Бреммер отпер дверцу со стороны пассажирского сиденья, и Босх, даже не сказав «спасибо», сел в машину и, нагнувшись, открыл дверцу с другой стороны. Сейчас он был в той стадии опьянения, когда почти ничего не говорил и только слушал.
Бреммер начал беседу, как только они тронулись.
– Мани Чандлер – это еще та штучка, правда? Она прекрасно умеет играть присяжными.
– Думаешь, она своего добилась?
– Она близка к этому, Гарри, – я так думаю. Но даже если решение будет вроде тех, что в последнее время часто принимают в делах против ЛАПД, она все равно обогатится.
– Что ты хочешь этим сказать?
– Ты ведь раньше не был в федеральном суде?
– Нет. Я стараюсь, чтобы это не вошло в привычку.

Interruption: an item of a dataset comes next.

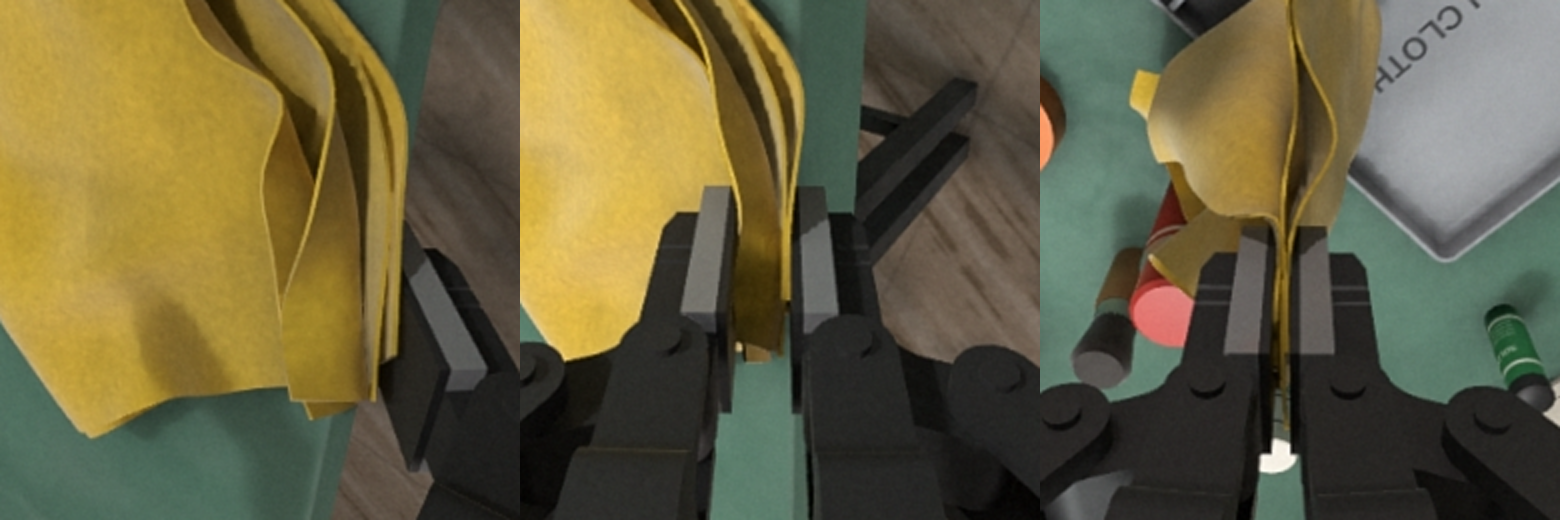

– В гражданских делах, если выигрывает истец – в данном случае это Чандлер, – то ответчик (в данном случае это город, который оплачивает твой счет) должен выплатить адвокату гонорар. Даю гарантию, Гарри, что завтра в своем заключительном слове Мани заявит присяжным, что им всего лишь нужно постановить, что ты действовал неправильно, а размер ущерба может составлять хоть один доллар! Присяжные увидят, что это самый простой выход. Они могут заявить, что ты был не прав, и присудить компенсацию в один доллар. Они не будут знать – потому что Белку не разрешат об этом распространяться, – что, даже если истец выиграет один доллар, Чандлер все равно выставит городу счет. И этот счет будет не на один доллар, а скорее всего на пару сотен тысяч. Это настоящее жульничество.
– Черт!
– Ну да, таково наше правосудие.
Бреммер въехал на стоянку, и Босх в одном из передних рядов машин заметил свой «каприс».
– Ты сможешь вести машину? – спросил Бреммер.
– Без проблем.
Босх уже собирался закрывать дверцу, когда Бреммер его остановил.
– Послушай, Гарри, мы оба знаем, что я не могу раскрыть тебе свой источник. Но я могу сказать тебе, кто им не является. И должен заметить, что он не из тех, кого ты мог бы подозревать. Понимаешь? Если ты держал под подозрением Эдгара или Паундса, то это не они. Ты никогда не угадаешь, кто он, так что даже не трудись. Понятно?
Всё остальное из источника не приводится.